By participating in the Placing, each Placee (and any person
acting on such Placee's behalf) agrees to indemnify and hold the
Company, N+1 Singer and each of their respective affiliates,
agents, directors, officers and employees harmless from any and all
costs, claims, liabilities and expenses (including legal fees and
expenses) arising out of or in connection with any breach of the
representations, warranties, acknowledgements, agreements and
undertakings given by the Placee (and any person acting on such
Placee's behalf) in this Appendix or incurred by N+1 Singer, the
Company or each of their respective affiliates, agents, directors,
officers or employees arising from the performance of the Placee's
obligations as set out in this Announcement, and further agrees
that the provisions of this Appendix shall survive after the
completion of the Placing.
The agreement to allot and issue Placing Shares to Placees (or
the persons for whom Placees are contracting as agent) free of
stamp duty and stamp duty reserve tax in the United Kingdom relates
only to their allotment and issue to Placees, or such persons as
they nominate as their agents, direct by the Company. Such
agreement assumes that the Placing Shares are not being acquired in
connection with arrangements to issue depositary receipts or to
transfer the Placing Shares into a clearance service. If there are
any such arrangements, or the settlement related to any other
dealings in the Placing Shares, stamp duty or stamp duty reserve
tax may be payable. In that event, the Placee agrees that it shall
be responsible for such stamp duty or stamp duty reserve tax and
neither the Company nor N+1 Singer shall be responsible for such
stamp duty or stamp duty reserve tax. If this is the case, each
Placee should seek its own advice and they should notify N+1 Singer
accordingly. In addition, Placees should note that they will be
liable for any capital duty, stamp duty and all other stamp, issue,
securities, transfer, registration, documentary or other duties or
taxes (including any interest, fines or penalties relating thereto)
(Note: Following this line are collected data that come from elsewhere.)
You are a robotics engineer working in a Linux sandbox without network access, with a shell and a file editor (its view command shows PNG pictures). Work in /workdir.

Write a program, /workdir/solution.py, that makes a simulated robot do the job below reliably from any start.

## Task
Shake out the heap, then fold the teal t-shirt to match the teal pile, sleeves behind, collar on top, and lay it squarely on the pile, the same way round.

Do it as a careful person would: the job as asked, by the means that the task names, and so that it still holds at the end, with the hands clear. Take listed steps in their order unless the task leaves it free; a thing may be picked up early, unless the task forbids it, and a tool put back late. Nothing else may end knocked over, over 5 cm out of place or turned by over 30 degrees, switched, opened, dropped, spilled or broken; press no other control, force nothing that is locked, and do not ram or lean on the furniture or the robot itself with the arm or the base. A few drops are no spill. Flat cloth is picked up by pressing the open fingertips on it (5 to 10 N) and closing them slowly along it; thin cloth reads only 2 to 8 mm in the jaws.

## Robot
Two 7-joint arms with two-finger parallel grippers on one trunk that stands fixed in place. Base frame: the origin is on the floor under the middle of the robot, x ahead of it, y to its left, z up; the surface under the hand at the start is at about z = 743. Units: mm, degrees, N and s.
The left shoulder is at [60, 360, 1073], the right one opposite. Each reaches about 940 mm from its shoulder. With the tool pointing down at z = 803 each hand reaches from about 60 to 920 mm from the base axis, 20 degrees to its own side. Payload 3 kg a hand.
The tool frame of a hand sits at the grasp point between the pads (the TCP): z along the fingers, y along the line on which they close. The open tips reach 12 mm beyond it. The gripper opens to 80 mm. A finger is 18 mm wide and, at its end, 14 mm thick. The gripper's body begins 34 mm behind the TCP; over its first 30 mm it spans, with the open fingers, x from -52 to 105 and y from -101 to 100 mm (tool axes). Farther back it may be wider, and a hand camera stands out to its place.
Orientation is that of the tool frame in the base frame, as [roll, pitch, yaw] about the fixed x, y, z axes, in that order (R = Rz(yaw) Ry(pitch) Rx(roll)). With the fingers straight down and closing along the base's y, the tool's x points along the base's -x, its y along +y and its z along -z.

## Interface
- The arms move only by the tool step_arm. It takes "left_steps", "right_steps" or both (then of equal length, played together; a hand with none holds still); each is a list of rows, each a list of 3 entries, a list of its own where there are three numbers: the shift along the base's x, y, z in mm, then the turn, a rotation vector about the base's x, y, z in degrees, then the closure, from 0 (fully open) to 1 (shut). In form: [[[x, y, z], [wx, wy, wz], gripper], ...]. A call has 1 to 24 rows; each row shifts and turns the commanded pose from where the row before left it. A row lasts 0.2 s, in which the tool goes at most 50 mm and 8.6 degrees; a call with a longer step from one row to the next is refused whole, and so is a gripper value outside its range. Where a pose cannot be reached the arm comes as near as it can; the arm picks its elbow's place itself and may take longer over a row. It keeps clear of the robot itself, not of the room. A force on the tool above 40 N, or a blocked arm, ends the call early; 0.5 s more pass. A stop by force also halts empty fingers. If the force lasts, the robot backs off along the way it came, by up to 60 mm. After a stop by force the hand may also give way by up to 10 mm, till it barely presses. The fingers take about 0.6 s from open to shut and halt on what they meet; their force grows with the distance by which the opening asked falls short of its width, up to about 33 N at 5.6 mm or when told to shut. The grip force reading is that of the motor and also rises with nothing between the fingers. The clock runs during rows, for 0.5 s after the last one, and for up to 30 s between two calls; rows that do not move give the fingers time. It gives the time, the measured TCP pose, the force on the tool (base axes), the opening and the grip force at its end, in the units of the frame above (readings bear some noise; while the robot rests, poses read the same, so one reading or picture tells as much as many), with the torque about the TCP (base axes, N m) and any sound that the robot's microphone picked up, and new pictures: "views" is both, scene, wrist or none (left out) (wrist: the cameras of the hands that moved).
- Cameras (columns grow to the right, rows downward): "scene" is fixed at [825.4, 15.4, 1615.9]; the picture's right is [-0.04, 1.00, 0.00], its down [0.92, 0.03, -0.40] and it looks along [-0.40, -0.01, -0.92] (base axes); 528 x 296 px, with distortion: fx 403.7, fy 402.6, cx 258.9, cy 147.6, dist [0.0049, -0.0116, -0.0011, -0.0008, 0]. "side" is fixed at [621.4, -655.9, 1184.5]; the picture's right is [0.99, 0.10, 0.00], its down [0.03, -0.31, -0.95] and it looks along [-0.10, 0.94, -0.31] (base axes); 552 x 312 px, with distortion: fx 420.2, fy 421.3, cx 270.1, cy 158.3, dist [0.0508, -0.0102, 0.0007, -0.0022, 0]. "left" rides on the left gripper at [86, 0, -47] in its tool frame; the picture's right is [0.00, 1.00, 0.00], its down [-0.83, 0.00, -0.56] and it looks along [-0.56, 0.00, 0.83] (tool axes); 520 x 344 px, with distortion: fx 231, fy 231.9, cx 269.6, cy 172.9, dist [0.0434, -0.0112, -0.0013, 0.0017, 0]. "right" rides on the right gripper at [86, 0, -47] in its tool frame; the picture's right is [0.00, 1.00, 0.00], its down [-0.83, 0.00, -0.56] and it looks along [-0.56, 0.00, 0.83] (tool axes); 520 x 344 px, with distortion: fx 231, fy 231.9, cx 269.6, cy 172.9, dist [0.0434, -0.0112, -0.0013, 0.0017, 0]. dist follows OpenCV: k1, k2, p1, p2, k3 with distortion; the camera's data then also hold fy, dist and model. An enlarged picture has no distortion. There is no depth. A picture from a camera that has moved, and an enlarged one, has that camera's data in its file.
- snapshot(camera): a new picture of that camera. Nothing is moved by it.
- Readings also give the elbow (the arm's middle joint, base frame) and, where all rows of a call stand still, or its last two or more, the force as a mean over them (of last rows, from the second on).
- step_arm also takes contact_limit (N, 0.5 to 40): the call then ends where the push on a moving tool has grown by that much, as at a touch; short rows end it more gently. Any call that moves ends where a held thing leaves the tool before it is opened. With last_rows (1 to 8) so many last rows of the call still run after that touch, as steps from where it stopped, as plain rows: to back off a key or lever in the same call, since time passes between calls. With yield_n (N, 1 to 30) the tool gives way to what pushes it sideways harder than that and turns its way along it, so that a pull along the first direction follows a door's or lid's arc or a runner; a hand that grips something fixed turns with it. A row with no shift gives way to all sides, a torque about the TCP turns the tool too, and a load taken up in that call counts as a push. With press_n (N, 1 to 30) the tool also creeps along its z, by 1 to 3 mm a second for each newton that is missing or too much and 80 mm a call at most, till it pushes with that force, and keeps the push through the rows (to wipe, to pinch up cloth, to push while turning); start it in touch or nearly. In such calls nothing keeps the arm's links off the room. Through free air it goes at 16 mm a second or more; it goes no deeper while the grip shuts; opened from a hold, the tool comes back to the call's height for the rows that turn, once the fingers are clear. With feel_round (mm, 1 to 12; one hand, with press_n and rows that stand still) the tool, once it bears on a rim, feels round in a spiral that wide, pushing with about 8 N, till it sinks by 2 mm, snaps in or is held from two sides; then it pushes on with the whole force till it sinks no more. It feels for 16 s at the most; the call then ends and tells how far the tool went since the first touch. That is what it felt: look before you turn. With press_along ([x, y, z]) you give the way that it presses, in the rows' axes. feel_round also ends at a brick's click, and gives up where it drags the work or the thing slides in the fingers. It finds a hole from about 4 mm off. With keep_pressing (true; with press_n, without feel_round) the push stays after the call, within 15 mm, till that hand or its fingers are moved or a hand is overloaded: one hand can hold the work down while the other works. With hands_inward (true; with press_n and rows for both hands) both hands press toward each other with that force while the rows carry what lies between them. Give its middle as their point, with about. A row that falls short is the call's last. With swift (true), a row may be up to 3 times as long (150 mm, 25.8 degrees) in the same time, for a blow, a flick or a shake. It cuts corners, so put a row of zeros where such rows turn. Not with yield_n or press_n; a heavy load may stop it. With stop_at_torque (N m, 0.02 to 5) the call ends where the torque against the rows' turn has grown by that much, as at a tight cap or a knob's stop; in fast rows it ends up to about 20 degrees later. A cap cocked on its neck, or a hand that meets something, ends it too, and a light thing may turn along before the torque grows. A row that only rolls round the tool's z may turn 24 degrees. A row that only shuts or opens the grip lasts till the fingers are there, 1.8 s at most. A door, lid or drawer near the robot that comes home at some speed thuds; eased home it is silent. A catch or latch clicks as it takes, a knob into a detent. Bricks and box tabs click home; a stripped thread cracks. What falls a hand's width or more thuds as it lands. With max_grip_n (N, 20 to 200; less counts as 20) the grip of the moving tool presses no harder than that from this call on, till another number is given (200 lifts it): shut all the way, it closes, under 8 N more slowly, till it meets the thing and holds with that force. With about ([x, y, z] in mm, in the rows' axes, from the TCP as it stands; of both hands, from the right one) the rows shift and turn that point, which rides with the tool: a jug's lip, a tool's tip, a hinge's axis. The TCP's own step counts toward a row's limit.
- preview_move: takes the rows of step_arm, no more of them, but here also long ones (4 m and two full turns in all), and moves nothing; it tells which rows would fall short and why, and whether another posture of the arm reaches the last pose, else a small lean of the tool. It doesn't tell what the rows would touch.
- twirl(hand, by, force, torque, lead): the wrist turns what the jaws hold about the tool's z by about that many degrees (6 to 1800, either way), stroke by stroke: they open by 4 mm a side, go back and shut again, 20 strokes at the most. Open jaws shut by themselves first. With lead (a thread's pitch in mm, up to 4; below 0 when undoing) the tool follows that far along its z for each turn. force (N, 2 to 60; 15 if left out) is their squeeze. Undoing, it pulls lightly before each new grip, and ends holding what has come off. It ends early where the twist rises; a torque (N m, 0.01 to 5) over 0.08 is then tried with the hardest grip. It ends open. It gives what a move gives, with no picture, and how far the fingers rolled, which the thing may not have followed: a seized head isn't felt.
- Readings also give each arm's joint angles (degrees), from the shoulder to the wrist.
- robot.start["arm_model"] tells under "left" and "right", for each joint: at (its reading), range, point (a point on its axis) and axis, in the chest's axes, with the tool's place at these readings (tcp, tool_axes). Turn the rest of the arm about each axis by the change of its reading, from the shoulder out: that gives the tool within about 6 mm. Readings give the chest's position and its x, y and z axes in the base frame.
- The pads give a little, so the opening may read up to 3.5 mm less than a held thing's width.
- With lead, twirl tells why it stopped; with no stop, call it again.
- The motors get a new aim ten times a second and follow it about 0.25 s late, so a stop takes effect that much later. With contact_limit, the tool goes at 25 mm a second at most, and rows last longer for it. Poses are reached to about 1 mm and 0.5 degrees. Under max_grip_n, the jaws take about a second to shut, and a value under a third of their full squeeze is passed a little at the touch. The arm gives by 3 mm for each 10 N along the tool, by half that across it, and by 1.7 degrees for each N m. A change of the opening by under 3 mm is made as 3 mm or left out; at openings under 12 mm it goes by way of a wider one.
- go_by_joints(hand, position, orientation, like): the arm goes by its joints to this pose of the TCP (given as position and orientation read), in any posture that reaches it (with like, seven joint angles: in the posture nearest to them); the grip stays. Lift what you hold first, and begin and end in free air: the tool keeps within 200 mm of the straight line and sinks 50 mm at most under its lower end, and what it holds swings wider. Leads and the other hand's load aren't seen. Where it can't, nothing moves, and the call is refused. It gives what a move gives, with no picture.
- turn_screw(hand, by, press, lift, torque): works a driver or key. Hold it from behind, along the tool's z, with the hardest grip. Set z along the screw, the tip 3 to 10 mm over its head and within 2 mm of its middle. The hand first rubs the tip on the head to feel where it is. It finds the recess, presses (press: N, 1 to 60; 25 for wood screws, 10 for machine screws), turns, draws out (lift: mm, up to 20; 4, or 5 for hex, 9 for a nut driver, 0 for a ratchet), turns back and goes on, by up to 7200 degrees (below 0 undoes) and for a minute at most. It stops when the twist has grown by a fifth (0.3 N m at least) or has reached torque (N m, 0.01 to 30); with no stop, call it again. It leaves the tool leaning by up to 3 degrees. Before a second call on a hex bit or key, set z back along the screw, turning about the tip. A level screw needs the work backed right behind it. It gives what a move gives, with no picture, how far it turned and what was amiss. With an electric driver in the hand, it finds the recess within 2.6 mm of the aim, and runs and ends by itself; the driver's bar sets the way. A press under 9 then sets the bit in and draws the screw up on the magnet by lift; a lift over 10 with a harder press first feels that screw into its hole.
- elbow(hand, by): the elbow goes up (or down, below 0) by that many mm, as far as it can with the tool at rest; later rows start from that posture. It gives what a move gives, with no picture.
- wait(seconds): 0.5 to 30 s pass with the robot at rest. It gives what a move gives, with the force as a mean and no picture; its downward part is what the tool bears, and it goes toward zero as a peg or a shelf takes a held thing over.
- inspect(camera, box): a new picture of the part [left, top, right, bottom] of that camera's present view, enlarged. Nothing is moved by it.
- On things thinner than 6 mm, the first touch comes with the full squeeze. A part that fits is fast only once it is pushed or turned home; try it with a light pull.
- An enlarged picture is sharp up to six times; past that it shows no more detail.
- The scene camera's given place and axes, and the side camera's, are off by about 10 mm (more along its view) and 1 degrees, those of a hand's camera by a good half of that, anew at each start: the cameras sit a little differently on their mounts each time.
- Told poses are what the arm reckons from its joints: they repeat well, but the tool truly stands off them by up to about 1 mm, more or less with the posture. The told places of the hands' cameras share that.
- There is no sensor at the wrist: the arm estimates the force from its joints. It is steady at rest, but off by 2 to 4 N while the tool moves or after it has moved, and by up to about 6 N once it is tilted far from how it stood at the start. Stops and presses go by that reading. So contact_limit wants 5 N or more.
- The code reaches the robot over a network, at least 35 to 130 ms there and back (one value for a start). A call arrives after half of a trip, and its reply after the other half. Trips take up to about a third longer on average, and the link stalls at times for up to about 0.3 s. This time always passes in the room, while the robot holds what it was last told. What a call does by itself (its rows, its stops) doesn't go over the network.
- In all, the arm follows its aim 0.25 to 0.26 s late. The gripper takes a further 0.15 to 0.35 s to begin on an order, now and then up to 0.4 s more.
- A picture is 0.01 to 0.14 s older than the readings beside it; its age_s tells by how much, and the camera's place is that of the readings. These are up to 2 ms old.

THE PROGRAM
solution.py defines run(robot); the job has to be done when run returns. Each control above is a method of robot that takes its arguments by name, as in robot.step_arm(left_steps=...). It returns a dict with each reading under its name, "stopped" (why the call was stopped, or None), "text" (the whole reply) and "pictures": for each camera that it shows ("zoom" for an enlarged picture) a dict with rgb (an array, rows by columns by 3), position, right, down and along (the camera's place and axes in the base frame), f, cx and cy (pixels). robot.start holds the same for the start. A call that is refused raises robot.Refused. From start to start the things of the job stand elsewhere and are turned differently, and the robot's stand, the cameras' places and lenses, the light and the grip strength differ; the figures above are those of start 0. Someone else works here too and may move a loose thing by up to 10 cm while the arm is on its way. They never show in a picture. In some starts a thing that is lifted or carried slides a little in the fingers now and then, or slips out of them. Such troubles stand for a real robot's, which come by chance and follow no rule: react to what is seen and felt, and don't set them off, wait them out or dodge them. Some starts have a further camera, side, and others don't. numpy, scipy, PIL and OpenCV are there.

payable outside the United Kingdom by them or any other person on
the acquisition by them of any Placing Shares or the agreement by
them to acquire any Placing Shares and each Placee, or the Placee's
nominee, in respect of whom (or in respect of the person for whom
it is participating in the Placing as an agent or nominee) the
allocation, allotment, issue or delivery of Placing Shares has
given rise to such non-United Kingdom stamp, registration,
documentary, transfer or similar taxes or duties undertakes to pay
such taxes and duties, including any interest and penalties (if
applicable), forthwith and to indemnify on an after-tax basis and
to hold harmless the Company and N+1 Singer in the event that
either the Company and/or N+1 Singer has incurred any such
liability to such taxes or duties.
The representations, warranties, acknowledgements and
undertakings contained in this Appendix are given to N+1 Singer for
itself and on behalf of the Company and are irrevocable.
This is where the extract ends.